Local authority planning blasted

15 January 2004: Bad planning by the local authority was blamed for ‘turning residents against eachother and estate against estate’ at a meeting last night organised by the Jigginstown Roads Action Group.

The residents are fighting a proposed link road through their estates as in the current Naas Town Plan, and want a new plan adopted to relieve the pressure on the South West area of Naas which already suffers from high levels of traffic.

The residents want the development of the Ploopluck Bridge as stated in the original planning permission for Caragh Court estate in 1992 to prevent the opening of the Caragh Road area for further development. They also suggest that the Aldi Road, which will eventually link up with the M7, be used for non local commercial traffic.

The proposed link road through the middle of Jigginstown Park and Jigginstown Green estates has been approved in Naas Town Plans. But both the 1992 and the 1999 Town Plans show the areas designated for amenity use. Yet the Jigginstown Park/Green builder John Connolly was granted planning permission to build in 1994. This fact was not included in the 1999 Naas Town Plan.

As highlighted on KNN, Kildare County Councillors were recently asked to vote on the proposed link road using for reference an out-of-date map relating to the 1999 Town Plan which did not include Jigginstown Green.

Last night JRAG said they were sensitive to the needs of residents in Caragh Court but believe that a road through Jigginstown will not solve the problem for motorists and pedestrians of that area. They claim the road would actually compound matters, leaving the Caragh Road open to more residential and commercial developments which would increase traffic volumes, including heavy vehicles.

They also claim it would create further congestion on the Newbridge Road which cannot cope with the current volumes of traffic from the existing feeder roads, i.e. Sarto Road, the Osprey Hotel, Caragh Road, Aldi development and Newhall roundabout - all within one kilometre of eachother.

JRAG chairperson Rioghnagh Bracken felt it was ‘time the people in the area come together, liase with the planning authority and try and sort out something once and for all’.

Items up for discussion last night included a footbridge beside the dangerously angled Ploopluck Bridge, the proposed new link road from Millennium Park road to the Newbridge Road, proposed development behind Caragh Court, improved safety for all residents and improved traffic management.

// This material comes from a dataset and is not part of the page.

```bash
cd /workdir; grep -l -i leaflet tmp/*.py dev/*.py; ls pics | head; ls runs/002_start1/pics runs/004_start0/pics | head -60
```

Speakers included Barry Brophy on Waterways Ireland’s interest in the Ploopluck Bridge, Michelle Williams on Duchas’ opinion, Tony Shine on the high number of road traffic accidents in the area of Jigginstown Park/Green and Arconagh estates, and BD (Des) Houlihan outlined the eventual connection of the Millennium Road to the M7 at this side of Naas Town.

Barry Brophy said the Ploopluckbridge was unsafe for pedestrians in its current state and that WWI are in favour of a footbridge alongside the structure. He cited examples of where this is happening elsewhere. He reckoned the cost of a footbridge would be around €50,000 yet the Council ‘are looking at spending €3 million on a new bridge and new roads’.

Mr Brophy said a lot of Caragh Road traffic will opt to use the Aldi road when it opens and this will reduce traffic on the Ploopluck bridge. He said some bridges, like in Sallins, have been widened to cope with traffic and WWI have indicated there are bridges being dismantled and re-erected elsewhere and a new one built in their place. He felt it would be ‘detrimental’ to put more traffic onto the Ploopluck Bridge.

Michelle Williams had liased with An Taisce and Duchas (the Heritage Body) on the issue. She said they do not have any record of the bridge being investigated for a preservation order and the bridge is not listed.

She said there is the option of putting in a pedestrian bridge alongside, or of dismantling the bridge and putting it elsewhere. “Even if they do list it, there’s a loophole,” she suggested.